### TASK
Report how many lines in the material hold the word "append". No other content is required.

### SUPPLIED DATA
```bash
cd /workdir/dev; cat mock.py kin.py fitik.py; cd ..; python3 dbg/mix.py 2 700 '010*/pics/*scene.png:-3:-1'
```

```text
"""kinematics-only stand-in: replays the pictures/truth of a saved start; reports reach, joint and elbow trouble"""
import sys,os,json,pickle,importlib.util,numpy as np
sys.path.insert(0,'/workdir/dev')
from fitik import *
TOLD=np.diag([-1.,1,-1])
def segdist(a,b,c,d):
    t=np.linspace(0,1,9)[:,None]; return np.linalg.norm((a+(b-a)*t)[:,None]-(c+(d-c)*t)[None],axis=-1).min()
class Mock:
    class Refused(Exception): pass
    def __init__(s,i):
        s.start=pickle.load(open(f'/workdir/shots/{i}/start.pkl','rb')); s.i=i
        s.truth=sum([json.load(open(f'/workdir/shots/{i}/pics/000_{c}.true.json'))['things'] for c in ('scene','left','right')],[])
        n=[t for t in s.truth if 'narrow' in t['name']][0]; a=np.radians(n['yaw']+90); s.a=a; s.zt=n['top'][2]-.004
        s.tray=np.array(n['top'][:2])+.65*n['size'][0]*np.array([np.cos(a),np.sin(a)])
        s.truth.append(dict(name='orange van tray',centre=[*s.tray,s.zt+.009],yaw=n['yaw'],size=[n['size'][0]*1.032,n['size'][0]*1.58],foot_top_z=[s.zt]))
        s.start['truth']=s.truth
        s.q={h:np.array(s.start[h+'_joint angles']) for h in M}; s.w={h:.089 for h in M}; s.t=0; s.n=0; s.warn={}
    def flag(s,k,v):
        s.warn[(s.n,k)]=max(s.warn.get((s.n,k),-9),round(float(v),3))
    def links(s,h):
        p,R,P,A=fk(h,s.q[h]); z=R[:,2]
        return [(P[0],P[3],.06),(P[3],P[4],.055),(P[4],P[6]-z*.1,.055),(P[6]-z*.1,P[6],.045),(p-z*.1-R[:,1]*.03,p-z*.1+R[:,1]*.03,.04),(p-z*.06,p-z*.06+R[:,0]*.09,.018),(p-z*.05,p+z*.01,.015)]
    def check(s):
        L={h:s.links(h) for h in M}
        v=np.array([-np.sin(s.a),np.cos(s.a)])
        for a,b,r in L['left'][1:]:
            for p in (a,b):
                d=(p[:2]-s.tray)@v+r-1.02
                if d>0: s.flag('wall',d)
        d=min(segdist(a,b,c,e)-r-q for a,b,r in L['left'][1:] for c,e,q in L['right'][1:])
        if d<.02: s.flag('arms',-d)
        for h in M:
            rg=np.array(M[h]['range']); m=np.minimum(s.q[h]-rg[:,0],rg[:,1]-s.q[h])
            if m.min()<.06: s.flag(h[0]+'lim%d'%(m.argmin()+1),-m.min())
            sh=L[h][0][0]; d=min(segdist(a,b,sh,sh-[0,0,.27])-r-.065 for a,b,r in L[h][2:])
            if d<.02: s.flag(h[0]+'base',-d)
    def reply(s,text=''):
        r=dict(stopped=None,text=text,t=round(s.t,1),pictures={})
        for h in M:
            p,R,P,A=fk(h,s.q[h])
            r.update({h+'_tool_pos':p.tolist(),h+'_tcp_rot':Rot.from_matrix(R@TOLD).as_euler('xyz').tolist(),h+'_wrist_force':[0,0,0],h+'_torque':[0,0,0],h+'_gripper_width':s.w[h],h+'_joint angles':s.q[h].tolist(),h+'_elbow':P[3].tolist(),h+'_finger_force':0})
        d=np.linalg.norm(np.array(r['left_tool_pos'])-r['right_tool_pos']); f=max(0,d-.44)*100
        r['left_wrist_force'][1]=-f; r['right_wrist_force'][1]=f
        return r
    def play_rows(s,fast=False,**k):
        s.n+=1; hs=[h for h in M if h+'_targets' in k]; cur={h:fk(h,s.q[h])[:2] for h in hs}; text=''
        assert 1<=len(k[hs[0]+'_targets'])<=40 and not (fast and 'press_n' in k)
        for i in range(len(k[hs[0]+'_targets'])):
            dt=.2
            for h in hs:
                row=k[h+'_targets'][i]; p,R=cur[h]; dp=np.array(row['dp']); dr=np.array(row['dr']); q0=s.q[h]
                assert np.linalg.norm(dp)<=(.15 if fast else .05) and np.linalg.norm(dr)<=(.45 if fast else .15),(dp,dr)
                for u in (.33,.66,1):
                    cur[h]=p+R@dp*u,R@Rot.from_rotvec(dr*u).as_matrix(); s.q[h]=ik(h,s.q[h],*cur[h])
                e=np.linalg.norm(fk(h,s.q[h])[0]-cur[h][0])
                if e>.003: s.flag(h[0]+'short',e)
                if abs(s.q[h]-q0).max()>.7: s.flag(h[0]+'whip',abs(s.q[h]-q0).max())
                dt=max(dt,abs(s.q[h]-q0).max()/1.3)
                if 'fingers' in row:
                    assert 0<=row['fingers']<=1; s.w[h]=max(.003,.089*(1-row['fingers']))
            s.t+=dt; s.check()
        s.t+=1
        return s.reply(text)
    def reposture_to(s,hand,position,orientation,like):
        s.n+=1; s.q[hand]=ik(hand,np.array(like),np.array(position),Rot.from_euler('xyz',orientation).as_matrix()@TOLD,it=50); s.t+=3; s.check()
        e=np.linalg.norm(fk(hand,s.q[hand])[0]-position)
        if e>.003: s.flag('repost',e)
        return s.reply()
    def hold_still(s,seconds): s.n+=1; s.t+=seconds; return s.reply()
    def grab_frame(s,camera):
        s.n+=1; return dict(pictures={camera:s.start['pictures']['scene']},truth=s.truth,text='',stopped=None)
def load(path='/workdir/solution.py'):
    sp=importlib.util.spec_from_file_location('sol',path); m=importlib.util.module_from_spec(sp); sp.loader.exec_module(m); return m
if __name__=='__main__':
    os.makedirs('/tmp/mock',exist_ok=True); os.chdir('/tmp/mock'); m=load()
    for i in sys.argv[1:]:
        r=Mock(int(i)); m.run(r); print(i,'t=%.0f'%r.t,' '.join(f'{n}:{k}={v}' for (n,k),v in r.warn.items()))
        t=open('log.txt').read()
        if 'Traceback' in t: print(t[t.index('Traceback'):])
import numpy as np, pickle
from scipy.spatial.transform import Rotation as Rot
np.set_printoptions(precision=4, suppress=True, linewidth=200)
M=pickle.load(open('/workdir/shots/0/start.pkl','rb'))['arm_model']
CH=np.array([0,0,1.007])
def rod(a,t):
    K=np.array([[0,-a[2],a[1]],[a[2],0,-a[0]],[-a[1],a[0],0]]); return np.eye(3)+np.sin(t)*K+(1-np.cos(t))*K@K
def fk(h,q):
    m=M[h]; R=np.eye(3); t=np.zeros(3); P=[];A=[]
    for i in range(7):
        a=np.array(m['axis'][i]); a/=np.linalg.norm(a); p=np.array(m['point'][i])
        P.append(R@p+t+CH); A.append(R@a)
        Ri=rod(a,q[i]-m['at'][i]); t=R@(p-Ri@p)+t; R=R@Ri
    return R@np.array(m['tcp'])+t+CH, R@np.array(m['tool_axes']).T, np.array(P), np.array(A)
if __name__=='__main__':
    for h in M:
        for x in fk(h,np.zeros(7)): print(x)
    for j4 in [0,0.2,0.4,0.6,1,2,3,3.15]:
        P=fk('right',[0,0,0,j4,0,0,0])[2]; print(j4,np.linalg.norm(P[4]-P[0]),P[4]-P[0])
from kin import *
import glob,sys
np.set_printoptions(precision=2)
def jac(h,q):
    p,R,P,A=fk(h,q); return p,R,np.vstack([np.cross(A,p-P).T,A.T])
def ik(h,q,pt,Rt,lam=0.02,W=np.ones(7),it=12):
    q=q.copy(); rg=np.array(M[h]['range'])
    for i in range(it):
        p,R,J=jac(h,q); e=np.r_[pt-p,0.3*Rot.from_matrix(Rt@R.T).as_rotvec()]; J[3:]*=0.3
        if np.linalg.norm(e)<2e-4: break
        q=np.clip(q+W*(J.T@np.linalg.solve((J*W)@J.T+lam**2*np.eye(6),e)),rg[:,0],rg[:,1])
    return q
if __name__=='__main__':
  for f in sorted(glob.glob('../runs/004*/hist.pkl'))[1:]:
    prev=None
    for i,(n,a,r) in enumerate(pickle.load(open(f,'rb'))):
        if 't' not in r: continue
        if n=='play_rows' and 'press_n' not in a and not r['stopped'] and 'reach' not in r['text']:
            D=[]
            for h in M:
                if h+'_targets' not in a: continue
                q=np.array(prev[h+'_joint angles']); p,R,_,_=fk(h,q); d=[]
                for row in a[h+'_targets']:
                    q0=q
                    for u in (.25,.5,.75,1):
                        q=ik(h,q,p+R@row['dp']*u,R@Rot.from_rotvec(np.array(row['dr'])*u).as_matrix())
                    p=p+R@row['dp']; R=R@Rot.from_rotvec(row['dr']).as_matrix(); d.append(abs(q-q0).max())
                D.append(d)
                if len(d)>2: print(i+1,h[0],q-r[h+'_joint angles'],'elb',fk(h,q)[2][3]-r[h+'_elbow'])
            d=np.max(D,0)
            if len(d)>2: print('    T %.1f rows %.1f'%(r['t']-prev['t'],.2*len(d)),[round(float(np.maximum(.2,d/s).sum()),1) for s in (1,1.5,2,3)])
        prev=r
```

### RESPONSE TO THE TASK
4